It has been a tumultuous year for India’s stock markets. After touching peaks, the markets experienced a significant correction in 2024. While recent declines have tempered early optimism, overvaluation concerns persist, particularly in certain sectors. The shift in global sentiment, with foreign investors turning to China, has added to the woes.
However, a surprising hero has emerged: The domestic retail investor.

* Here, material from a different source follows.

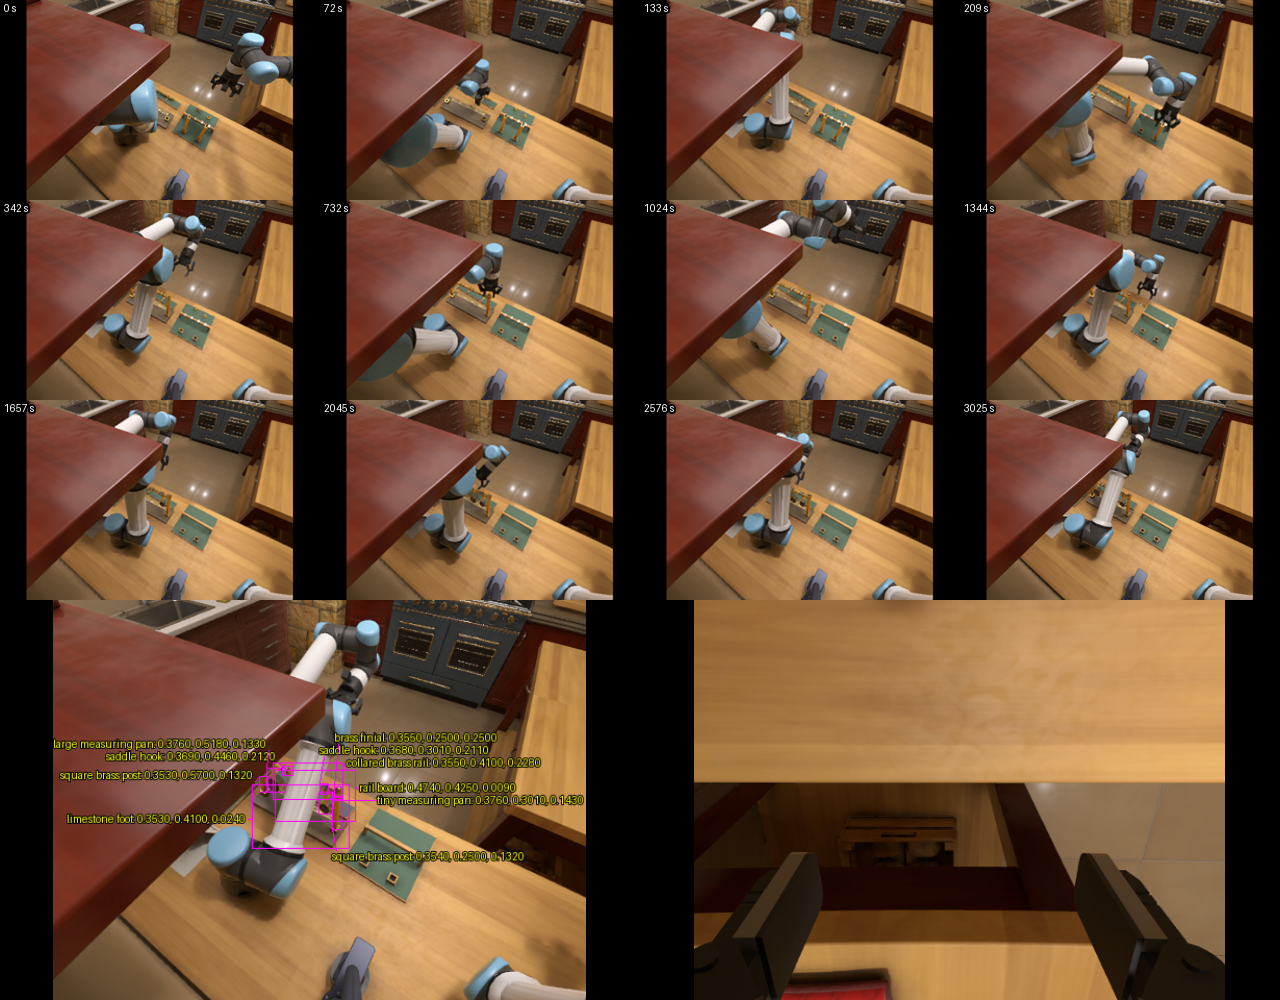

Despite the market’s volatility, retail participation has been robust, filling the void. While selling by foreign investors is expected to ease, with some signs already, the global economic conditions remain a key risk. The shifting dynamics indicate a period of uncertainty, promising a mix of opportunity and caution.
Glitter fades
The Nifty 50, the 50-scrip blue-chip index, has posted positive returns again in 2024 but has fallen short of the robust double-digit gains seen in some of the previous years. This mirrors a broader trend of global economic uncertainty and domestic challenges that have impacted the Indian market during the year.
Winners and losers
Real estate and pharmaceuticals have emerged as standout performers, significantly exceeding the broader market. Sectors like media and fast-moving consumer goods (FMCG) have struggled. Other sectors, including auto, information technology, and infrastructure, have posted solid gains, whereas banking and financial services have seen more modest returns.
On the global stage
While global economic headwinds and rising geopolitical tensions have cast a shadow over global markets, India has managed to hold its own and outperform several emerging market peers. However, the high valuations of Indian stocks are still a matter of worry.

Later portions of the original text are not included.